The proposed Suncatcher launch is based on Google’s own research paper predicting the viability of an AI processing infrastructure in space. The paper is yet to be peer reviewed, so it’s not clear whether its claims that a processing infrastructure based on solar power is viable, nor whether its assumptions about satellite launch costs coming down in the future will hold true. The company is certainly looking far ahead; the white paper proposes that Project Suncatcher will become financially viable in the mid-2030s.

Both Google and SpaceX’s plans are, at the moment, vague in terms of what can be achieved and by when.  According to Peter Judge, an analyst with data center research company Uptime Institute, “there’s still a long way to go before data centers as we think of them at the moment are launched into space. There are a lot of extreme tech issues that need to be resolved first.”
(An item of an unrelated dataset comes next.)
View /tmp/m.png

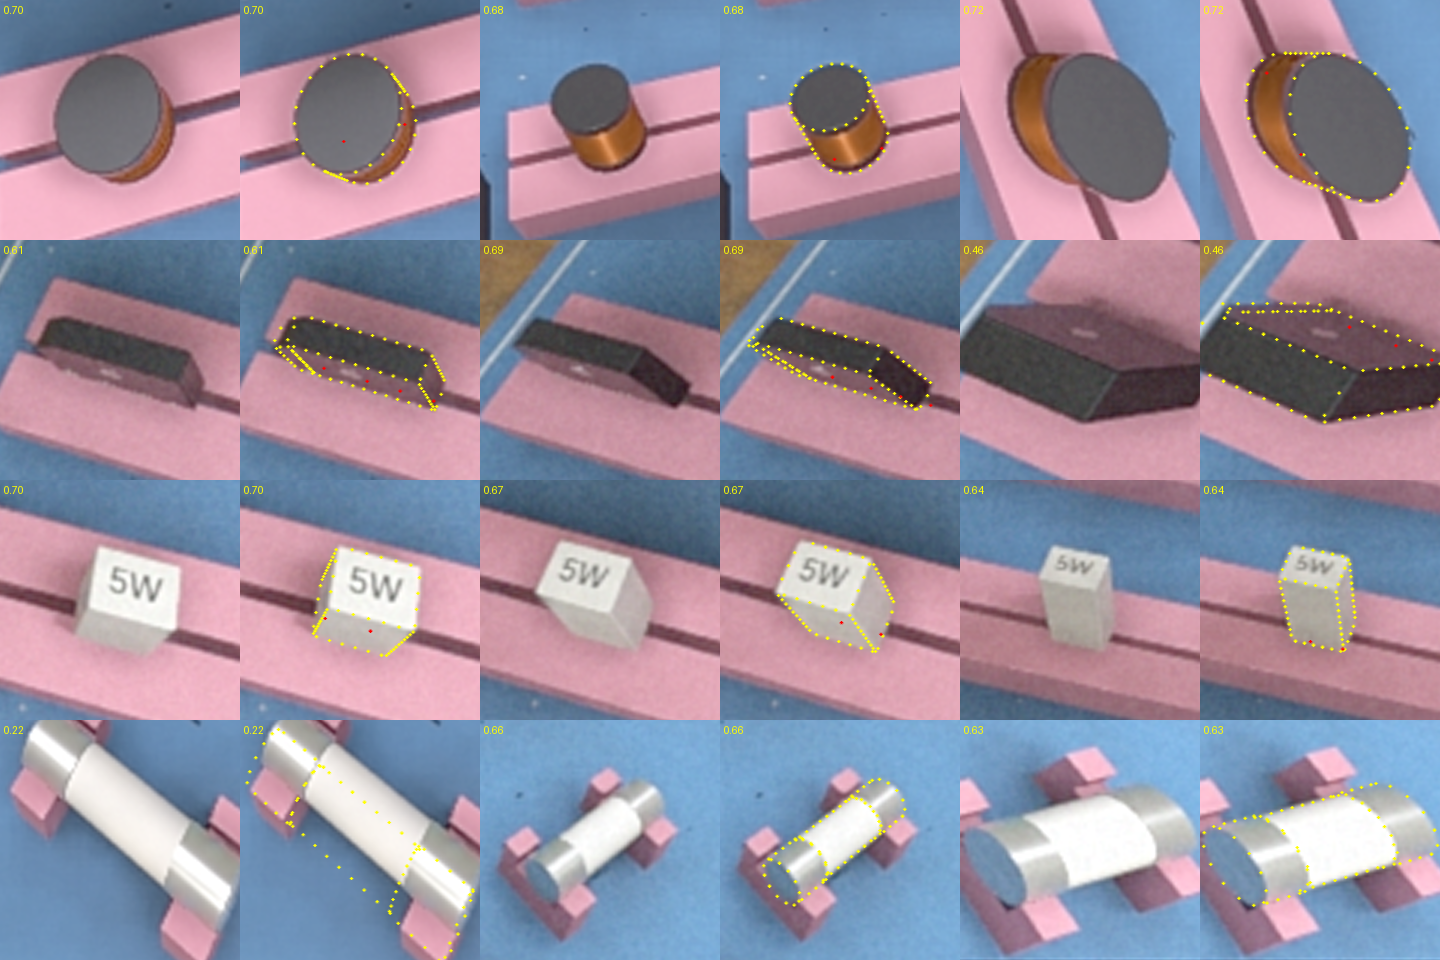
There are, however, a couple of reasons why data centers in space are being considered. There are plenty of reports about how the increased amount of AI processing is affecting power consumption within data centers; the World Economic Forum has estimated that the power required to handle AI is increasing at a rate of between 26% and 36% annually. Therefore, it is not surprising that organizations are looking at other options.

But an even more pressing reason for orbiting data centers is to handle the amount of data that is being produced by existing satellites, Judge said. “Essentially, satellites are gathering a lot more data than can be sent to earth, because downlinks are a bottleneck,” he noted. “With AI capacity in orbit, they could potentially analyze more of this data, extract more useful information, and send insights back to earth. My overall feeling is that any more data processing in space is going to be driven by space processing needs.”

And China may already be ahead of the game. Last year, Guoxing Aerospace  launched 12 satellites, forming a space-based computing network dubbed the Three-Body Computing Constellation. When completed, it will contain 2,800 satellites, all handling the orchestration and processing of data, taking edge computing to a new dimension.